Anay Shukla |
First, let us lay down the context in which this debate is set. Innovation is commonly understood as the act of innovating. An innovation may be of the end product or a new process. However, it is our understanding that this debate is set in the backdrop of the first meaning.
With this understanding, it is our submission that the Indian Patent Law (Patent Law) has failed to promote and nurture innovation.
At the outset, we concede that any patent law does reward the innovator by granting limited but exclusive license to exploit his or her innovation and consequently encourages innovators to innovate, thereby promoting innovation. The Patent Law is no exception. It grants an exclusive license to exploit a patent for twenty years.
Unfortunately, our patent grant system is encumbered with delays in examination process, and the pre- as well as post- grant oppositions, due to which the grant of patent is considerably delayed, sometimes by three to four years, which acts as a disincentive.

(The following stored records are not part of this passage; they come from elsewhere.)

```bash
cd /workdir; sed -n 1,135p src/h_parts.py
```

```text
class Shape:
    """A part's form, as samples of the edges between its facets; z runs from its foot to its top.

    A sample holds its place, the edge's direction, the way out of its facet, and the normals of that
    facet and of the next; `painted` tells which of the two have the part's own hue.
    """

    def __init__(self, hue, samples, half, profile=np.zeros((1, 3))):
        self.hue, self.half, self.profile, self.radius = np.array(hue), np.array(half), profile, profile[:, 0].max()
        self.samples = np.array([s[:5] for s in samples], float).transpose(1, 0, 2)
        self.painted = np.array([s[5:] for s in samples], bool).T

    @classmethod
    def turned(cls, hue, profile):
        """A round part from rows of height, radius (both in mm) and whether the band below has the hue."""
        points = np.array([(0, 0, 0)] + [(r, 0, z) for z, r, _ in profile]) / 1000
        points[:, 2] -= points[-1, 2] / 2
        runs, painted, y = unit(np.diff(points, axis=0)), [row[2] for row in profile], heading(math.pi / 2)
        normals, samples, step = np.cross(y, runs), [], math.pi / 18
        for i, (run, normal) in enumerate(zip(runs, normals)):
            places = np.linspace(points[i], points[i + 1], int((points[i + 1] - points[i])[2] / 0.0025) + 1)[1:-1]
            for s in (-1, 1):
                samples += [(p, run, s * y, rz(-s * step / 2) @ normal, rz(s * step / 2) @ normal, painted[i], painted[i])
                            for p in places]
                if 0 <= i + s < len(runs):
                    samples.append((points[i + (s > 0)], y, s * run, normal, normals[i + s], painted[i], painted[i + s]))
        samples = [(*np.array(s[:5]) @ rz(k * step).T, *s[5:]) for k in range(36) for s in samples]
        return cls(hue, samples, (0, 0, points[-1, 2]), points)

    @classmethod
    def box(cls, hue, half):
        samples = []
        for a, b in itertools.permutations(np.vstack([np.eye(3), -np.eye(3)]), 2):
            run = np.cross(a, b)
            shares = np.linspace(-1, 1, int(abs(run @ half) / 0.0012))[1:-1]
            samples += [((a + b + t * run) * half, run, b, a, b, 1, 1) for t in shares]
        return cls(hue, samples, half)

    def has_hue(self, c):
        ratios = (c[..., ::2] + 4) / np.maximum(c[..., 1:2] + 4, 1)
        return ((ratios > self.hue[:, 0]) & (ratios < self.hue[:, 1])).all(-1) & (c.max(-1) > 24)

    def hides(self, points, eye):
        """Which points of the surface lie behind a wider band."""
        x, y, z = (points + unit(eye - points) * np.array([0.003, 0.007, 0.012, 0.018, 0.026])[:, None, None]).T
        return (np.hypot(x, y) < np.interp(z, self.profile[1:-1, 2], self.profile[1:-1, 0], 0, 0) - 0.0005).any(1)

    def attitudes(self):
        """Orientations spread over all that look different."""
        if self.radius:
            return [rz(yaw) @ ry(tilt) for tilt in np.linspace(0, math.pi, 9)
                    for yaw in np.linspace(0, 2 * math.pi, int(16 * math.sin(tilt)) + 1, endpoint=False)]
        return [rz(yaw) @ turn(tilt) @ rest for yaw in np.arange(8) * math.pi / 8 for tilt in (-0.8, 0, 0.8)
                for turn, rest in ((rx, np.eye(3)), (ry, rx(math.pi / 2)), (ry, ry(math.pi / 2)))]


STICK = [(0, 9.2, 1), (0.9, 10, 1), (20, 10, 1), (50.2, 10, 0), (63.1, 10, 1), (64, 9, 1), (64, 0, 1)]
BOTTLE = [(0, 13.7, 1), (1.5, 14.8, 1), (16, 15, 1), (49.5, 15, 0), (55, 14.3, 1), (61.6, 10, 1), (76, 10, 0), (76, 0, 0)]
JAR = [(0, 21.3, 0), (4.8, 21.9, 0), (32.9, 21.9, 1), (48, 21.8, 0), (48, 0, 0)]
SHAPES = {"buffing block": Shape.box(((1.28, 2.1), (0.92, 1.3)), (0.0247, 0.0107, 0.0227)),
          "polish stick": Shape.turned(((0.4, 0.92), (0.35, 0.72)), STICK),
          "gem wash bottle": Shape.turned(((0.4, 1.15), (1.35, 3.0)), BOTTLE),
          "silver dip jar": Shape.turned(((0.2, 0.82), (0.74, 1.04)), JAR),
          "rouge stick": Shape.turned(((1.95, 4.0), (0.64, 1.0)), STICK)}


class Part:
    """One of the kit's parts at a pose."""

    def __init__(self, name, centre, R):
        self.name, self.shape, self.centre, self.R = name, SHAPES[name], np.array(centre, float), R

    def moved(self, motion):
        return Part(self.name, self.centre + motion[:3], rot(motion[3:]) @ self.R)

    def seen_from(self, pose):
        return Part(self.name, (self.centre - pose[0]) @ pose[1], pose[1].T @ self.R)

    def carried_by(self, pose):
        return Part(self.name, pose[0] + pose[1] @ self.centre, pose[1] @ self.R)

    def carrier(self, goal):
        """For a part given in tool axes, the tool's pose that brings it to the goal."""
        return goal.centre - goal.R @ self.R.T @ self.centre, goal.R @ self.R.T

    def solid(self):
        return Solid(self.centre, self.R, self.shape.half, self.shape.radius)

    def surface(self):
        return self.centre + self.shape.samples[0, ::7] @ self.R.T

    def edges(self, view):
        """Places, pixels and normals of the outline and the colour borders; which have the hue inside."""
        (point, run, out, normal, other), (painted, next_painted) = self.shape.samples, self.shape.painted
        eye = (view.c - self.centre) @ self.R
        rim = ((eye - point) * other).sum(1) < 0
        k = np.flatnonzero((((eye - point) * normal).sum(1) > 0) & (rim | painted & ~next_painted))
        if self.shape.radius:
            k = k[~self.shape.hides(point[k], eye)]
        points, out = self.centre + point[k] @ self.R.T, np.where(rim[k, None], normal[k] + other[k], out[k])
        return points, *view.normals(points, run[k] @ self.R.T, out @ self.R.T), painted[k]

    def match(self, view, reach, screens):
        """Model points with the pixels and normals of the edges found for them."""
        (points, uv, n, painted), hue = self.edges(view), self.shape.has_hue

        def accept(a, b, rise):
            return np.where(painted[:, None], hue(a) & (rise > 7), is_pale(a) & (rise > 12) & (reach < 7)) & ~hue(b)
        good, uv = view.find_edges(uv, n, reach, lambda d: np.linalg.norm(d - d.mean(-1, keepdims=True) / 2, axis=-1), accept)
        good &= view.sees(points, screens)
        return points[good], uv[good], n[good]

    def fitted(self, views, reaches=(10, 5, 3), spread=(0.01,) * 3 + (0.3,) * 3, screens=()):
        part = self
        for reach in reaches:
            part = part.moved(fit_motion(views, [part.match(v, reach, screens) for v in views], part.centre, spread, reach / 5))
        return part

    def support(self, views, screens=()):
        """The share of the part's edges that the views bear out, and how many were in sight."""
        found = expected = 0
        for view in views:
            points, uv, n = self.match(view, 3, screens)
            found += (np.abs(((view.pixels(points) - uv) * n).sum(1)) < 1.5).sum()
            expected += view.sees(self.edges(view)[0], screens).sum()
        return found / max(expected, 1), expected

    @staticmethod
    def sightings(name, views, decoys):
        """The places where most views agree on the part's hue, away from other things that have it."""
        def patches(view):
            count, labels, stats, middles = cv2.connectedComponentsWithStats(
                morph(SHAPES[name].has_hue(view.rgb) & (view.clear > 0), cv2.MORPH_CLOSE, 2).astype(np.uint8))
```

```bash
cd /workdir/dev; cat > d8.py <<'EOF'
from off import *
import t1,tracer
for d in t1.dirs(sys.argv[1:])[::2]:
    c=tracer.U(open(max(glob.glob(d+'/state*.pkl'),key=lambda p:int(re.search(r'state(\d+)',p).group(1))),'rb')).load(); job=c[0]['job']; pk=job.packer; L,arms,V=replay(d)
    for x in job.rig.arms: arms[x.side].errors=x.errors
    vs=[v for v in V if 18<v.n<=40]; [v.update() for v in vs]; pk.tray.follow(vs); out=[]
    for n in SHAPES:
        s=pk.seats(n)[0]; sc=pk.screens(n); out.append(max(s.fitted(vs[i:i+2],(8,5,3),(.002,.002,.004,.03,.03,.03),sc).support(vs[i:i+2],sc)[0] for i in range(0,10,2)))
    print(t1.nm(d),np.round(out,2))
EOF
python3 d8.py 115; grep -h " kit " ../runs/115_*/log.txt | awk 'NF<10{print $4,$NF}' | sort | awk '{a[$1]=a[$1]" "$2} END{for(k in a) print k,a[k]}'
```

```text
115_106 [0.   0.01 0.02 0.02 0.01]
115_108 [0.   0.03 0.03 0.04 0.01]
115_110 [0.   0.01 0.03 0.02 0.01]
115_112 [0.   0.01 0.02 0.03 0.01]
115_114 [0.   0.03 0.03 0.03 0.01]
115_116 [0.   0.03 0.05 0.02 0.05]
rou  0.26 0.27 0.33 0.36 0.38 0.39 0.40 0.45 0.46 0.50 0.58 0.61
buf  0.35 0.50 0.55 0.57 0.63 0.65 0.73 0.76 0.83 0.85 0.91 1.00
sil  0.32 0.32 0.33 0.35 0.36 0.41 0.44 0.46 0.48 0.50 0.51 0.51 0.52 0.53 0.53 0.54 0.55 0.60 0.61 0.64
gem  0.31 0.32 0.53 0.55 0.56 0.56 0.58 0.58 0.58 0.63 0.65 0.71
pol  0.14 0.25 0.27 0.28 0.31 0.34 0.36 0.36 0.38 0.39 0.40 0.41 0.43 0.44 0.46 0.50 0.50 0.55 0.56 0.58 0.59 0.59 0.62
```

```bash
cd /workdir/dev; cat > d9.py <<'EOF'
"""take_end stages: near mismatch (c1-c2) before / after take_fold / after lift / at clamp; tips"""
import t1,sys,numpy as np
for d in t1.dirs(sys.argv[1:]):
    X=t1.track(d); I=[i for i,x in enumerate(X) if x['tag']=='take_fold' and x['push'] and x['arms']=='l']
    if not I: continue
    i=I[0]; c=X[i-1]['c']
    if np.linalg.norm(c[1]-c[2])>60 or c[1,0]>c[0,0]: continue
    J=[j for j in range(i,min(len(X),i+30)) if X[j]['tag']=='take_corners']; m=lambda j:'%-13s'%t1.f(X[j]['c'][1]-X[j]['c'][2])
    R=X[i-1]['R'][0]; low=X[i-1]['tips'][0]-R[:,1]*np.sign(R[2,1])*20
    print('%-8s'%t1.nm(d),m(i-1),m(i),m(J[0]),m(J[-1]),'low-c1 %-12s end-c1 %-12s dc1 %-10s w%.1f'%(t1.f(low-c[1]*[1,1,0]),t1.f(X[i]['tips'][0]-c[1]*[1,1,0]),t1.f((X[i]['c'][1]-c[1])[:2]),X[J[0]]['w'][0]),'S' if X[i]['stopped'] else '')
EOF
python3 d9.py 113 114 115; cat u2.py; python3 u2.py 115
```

Moreover, there are several inventions in the healthcare sector that are entitled to patent grant, e.g. ‘method of medical treatment for an ailment’ but are not considered patentable under law. This has curbed any scope of innovation in the said fields. On similar lines, invention of ‘new use’ of existing substance is not patentable unless there is an ‘enhancement of the known efficacy’. What constitutes ‘enhancement’ is unclear. Several patents have been refused in India on this ground alone.
Further, what good is an exclusive license if the exclusivity is conditional? Under the ‘compulsory licensing’ provision of Patent Law, the innovator may be forced to license his innovation to a third party, and in return receive ‘reasonable royalty’ from him. It won’t be a stretch to say that in relation to the pharma innovations, many innovators live in the fear of compulsory license throughout the patent – life, and this feeling is worsened by absence of definitive guidelines for determination of situations in which the CL may be granted and for determination of ‘reasonable royalty’.
Even after an innovation receives a patent, the innovator remains uncertain about his ability to commercially exploit his innovation at the fullest. The Patent Law does not envisage extension of patent duration on grounds of time spent for receiving marketing approval to sell patented product. Marketing approval for products such as pharmaceuticals may take years. That is to say, under the IPL (Intellectual Property Law) the tenure for commercial exploitation of the product is effectively a fraction of the total tenure of the patent. This isn’t the case in the US and many European countries where exists a provision for ‘supplementary protection’. Lastly, there is no data exclusivity in India. Therefore, the generic players are in position to take a piggy back ride on the data submitted by the innovator. Thus, there are many Indian comings under the Patent Law and other laws relating to patentability and commercial exploitation of innovation, which have resulted in its failure to promote and nurture innovation.